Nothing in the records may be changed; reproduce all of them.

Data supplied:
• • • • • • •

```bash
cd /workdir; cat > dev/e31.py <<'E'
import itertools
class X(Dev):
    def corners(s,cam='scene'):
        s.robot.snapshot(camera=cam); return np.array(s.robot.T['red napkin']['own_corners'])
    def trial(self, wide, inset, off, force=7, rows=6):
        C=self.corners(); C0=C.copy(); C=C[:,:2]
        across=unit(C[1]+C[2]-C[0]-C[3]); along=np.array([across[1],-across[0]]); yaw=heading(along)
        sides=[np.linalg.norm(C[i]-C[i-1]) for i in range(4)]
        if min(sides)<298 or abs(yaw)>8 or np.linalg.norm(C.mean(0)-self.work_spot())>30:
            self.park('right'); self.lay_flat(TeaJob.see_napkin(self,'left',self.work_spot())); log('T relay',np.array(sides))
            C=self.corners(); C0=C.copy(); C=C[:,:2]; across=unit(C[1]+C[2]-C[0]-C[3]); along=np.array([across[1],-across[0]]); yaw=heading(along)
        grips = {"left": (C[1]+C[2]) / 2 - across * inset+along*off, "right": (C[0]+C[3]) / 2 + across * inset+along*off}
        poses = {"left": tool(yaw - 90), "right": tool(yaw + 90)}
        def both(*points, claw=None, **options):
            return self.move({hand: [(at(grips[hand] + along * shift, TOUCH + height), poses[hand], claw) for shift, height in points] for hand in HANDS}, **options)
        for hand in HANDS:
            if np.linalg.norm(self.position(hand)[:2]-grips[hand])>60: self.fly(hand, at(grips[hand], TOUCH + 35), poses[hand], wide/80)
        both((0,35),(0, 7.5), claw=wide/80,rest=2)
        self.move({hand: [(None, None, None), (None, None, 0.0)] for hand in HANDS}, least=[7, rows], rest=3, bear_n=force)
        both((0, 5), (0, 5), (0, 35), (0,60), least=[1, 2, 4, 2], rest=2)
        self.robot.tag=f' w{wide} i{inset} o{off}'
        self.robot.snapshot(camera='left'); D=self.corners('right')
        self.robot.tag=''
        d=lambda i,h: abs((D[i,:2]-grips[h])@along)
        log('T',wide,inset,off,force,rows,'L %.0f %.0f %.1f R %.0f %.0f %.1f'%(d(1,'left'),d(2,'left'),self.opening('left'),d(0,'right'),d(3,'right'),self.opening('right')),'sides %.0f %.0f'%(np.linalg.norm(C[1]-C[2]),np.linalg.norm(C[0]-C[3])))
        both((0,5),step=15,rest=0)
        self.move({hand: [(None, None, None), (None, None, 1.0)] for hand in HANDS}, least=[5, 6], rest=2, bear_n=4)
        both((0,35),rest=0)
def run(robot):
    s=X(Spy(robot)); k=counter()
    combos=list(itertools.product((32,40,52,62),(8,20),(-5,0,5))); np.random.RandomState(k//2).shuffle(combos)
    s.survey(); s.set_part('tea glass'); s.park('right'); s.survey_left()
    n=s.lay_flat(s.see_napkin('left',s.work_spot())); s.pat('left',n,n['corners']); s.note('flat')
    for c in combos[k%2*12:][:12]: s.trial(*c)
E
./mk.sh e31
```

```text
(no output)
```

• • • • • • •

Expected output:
```bash
cd /workdir; cat > dev/e31.py <<'E'
import itertools
class X(Dev):
    def corners(s,cam='scene'):
        s.robot.snapshot(camera=cam); return np.array(s.robot.T['red napkin']['own_corners'])
    def trial(self, wide, inset, off, force=7, rows=6):
        C=self.corners(); C0=C.copy(); C=C[:,:2]
        across=unit(C[1]+C[2]-C[0]-C[3]); along=np.array([across[1],-across[0]]); yaw=heading(along)
        sides=[np.linalg.norm(C[i]-C[i-1]) for i in range(4)]
        if min(sides)<298 or abs(yaw)>8 or np.linalg.norm(C.mean(0)-self.work_spot())>30:
            self.park('right'); self.lay_flat(TeaJob.see_napkin(self,'left',self.work_spot())); log('T relay',np.array(sides))
            C=self.corners(); C0=C.copy(); C=C[:,:2]; across=unit(C[1]+C[2]-C[0]-C[3]); along=np.array([across[1],-across[0]]); yaw=heading(along)
        grips = {"left": (C[1]+C[2]) / 2 - across * inset+along*off, "right": (C[0]+C[3]) / 2 + across * inset+along*off}
        poses = {"left": tool(yaw - 90), "right": tool(yaw + 90)}
        def both(*points, claw=None, **options):
            return self.move({hand: [(at(grips[hand] + along * shift, TOUCH + height), poses[hand], claw) for shift, height in points] for hand in HANDS}, **options)
        for hand in HANDS:
            if np.linalg.norm(self.position(hand)[:2]-grips[hand])>60: self.fly(hand, at(grips[hand], TOUCH + 35), poses[hand], wide/80)
        both((0,35),(0, 7.5), claw=wide/80,rest=2)
        self.move({hand: [(None, None, None), (None, None, 0.0)] for hand in HANDS}, least=[7, rows], rest=3, bear_n=force)
        both((0, 5), (0, 5), (0, 35), (0,60), least=[1, 2, 4, 2], rest=2)
        self.robot.tag=f' w{wide} i{inset} o{off}'
        self.robot.snapshot(camera='left'); D=self.corners('right')
        self.robot.tag=''
        d=lambda i,h: abs((D[i,:2]-grips[h])@along)
        log('T',wide,inset,off,force,rows,'L %.0f %.0f %.1f R %.0f %.0f %.1f'%(d(1,'left'),d(2,'left'),self.opening('left'),d(0,'right'),d(3,'right'),self.opening('right')),'sides %.0f %.0f'%(np.linalg.norm(C[1]-C[2]),np.linalg.norm(C[0]-C[3])))
        both((0,5),step=15,rest=0)
        self.move({hand: [(None, None, None), (None, None, 1.0)] for hand in HANDS}, least=[5, 6], rest=2, bear_n=4)
        both((0,35),rest=0)
def run(robot):
    s=X(Spy(robot)); k=counter()
    combos=list(itertools.product((32,40,52,62),(8,20),(-5,0,5))); np.random.RandomState(k//2).shuffle(combos)
    s.survey(); s.set_part('tea glass'); s.park('right'); s.survey_left()
    n=s.lay_flat(s.see_napkin('left',s.work_spot())); s.pat('left',n,n['corners']); s.note('flat')
    for c in combos[k%2*12:][:12]: s.trial(*c)
E
./mk.sh e31
```

```text
(no output)
```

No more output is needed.